A idade mínima para aposentadoria passará de 62 para 64 anos de idade até 2030 e o tempo de contribuição necessário para receber o benefício integral será de 43 anos a partir de 2027. O governo Macron projeta uma economia de cerca de 20 bilhões de euros por ano. A França gasta atualmente cerca de 14% do seu PIB em previdência, a maior proporção da zona do euro.
Problemas para o futuro
Entretanto, apesar do atual retrato melhor na comparação com os vizinhos, a economia da França enfrenta uma série de desafios. A média salarial real permanece estagnada e o país tem a segunda maior carga tributária em relação ao PIB entre os integrantes da Organização para a Cooperação e Desenvolvimento Econômico (OCDE), atrás apenas da Dinamarca.
A energia nuclear é um trunfo francês, mas a manutenção das usinas é um problema. Em novembro do ano passado, 26 dos 56 reatores nucleares da França estavam fechados para reparos ou manutenção, o que obrigou o país a importar energia pela primeira vez em 30 anos.
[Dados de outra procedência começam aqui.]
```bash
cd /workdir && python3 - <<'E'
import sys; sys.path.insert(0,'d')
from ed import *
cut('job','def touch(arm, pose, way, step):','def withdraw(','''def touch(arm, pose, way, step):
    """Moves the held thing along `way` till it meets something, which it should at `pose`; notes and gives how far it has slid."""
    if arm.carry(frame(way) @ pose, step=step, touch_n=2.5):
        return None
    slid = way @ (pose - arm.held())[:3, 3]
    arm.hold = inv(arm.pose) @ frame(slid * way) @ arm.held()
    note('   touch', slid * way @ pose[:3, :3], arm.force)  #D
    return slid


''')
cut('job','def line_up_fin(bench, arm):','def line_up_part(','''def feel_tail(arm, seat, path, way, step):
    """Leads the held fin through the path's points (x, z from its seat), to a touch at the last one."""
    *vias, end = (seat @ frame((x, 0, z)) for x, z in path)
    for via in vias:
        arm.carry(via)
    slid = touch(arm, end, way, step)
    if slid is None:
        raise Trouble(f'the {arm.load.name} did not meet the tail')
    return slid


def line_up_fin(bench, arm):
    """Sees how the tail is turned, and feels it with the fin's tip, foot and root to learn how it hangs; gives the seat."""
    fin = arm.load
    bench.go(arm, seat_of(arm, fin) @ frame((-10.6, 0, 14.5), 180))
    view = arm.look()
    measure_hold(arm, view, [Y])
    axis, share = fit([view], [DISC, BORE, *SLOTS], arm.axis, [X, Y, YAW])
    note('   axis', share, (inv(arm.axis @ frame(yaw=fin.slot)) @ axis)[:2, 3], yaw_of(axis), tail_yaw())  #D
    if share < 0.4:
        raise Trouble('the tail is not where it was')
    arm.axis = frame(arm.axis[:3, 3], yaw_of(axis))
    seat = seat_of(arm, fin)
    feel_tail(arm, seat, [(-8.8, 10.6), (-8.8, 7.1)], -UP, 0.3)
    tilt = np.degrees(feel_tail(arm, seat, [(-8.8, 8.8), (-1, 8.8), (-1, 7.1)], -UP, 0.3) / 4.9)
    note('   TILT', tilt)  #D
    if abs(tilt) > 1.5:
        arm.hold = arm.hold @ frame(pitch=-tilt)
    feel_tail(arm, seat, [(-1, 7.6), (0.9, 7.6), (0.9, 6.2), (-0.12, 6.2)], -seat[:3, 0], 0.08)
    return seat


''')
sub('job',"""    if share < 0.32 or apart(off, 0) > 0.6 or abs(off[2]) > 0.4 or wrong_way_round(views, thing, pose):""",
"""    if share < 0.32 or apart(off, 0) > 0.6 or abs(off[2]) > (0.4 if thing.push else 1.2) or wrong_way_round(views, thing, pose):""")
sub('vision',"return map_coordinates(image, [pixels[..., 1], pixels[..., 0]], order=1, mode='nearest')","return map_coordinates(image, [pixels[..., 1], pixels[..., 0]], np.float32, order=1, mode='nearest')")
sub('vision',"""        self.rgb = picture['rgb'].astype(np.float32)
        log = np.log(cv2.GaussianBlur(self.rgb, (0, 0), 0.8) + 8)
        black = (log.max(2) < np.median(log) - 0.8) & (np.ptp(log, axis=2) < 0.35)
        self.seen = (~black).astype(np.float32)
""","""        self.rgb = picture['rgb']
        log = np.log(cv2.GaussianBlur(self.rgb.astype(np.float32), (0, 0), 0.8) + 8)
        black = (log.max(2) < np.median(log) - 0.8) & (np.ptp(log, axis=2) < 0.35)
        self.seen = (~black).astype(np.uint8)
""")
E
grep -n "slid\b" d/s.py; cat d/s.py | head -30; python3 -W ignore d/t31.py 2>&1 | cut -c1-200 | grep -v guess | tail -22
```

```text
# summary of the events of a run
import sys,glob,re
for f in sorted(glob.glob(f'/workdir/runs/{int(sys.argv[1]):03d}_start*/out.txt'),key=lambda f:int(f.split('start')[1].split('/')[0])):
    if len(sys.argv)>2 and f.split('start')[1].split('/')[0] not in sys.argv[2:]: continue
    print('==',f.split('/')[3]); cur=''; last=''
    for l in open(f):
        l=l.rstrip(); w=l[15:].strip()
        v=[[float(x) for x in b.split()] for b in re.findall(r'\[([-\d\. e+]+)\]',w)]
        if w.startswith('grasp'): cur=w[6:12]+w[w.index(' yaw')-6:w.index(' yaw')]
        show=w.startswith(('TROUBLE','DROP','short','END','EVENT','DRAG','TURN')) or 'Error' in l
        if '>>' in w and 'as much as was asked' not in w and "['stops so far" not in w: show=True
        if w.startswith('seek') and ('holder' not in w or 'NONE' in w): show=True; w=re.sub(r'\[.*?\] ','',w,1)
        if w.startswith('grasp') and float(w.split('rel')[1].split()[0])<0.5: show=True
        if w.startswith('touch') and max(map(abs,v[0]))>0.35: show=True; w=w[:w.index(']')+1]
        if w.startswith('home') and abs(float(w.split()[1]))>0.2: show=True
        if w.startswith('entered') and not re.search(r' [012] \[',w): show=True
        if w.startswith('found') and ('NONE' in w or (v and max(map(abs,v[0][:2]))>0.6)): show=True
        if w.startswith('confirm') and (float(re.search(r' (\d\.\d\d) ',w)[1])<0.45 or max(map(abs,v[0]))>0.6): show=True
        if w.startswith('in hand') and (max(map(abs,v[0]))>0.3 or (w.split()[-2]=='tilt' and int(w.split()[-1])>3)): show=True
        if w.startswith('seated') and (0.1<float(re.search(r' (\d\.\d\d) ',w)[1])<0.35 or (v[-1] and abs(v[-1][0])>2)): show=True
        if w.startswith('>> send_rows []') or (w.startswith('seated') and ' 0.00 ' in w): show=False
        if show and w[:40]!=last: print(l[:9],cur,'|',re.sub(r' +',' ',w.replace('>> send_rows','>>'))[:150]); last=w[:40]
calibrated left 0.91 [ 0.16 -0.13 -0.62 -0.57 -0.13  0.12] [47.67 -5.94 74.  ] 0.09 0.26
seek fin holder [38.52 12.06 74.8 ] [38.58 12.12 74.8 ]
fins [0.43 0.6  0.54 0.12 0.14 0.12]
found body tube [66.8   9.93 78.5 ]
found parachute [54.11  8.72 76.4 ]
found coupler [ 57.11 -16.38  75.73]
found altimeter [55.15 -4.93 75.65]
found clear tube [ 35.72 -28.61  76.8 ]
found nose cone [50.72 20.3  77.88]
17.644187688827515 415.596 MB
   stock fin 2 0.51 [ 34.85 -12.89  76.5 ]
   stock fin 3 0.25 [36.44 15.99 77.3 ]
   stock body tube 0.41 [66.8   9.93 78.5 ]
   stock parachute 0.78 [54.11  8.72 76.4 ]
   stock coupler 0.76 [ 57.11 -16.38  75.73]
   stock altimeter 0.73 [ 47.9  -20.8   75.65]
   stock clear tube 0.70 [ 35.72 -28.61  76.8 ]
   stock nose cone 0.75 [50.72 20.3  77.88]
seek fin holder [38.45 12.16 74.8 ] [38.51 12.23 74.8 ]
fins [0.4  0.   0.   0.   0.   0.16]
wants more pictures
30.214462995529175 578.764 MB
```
Além disso, os recentes golpes de Estado na África despertaram preocupações sobre o fornecimento de urânio para a França a médio e longo prazo. O Níger, onde uma junta militar hostil a Paris assumiu o poder no final de julho, respondeu por 18% das importações francesas de urânio entre 2005 e 2020, segundo informações do jornal Le Figaro.
Para complicar, o ranking de liberdade econômica de 2023 da Fundação Heritage colocou a França em apenas 57º lugar no mundo e em 33º entre 44 países da Europa pesquisados e o envelhecimento da população levanta questões sobre produtividade e despesas com saúde pública e previdência, apesar da reforma promovida por Macron.
Uma reportagem do Le Monde apontou que 26% da população francesa tem mais de 60 anos e em 2040 essa proporção chegará a 33%.
Para completar o diagnóstico de que a situação da França é desafiadora, nesta semana, o governo anunciou que o número de produtos com limites de preços nos supermercados (o famoso congelamento), por meio de acordos com produtores e distribuidores, será duplicado para 5 mil, uma resposta à inflação interanual de 11,1% nos preços dos alimentos.
A Argentina pode atestar que o congelamento de preços nunca dá resultados positivos – e a adoção dessa medida mostra que a França, apesar do momento melhor em relação a outras potências europeias, ainda tem muito a aprender.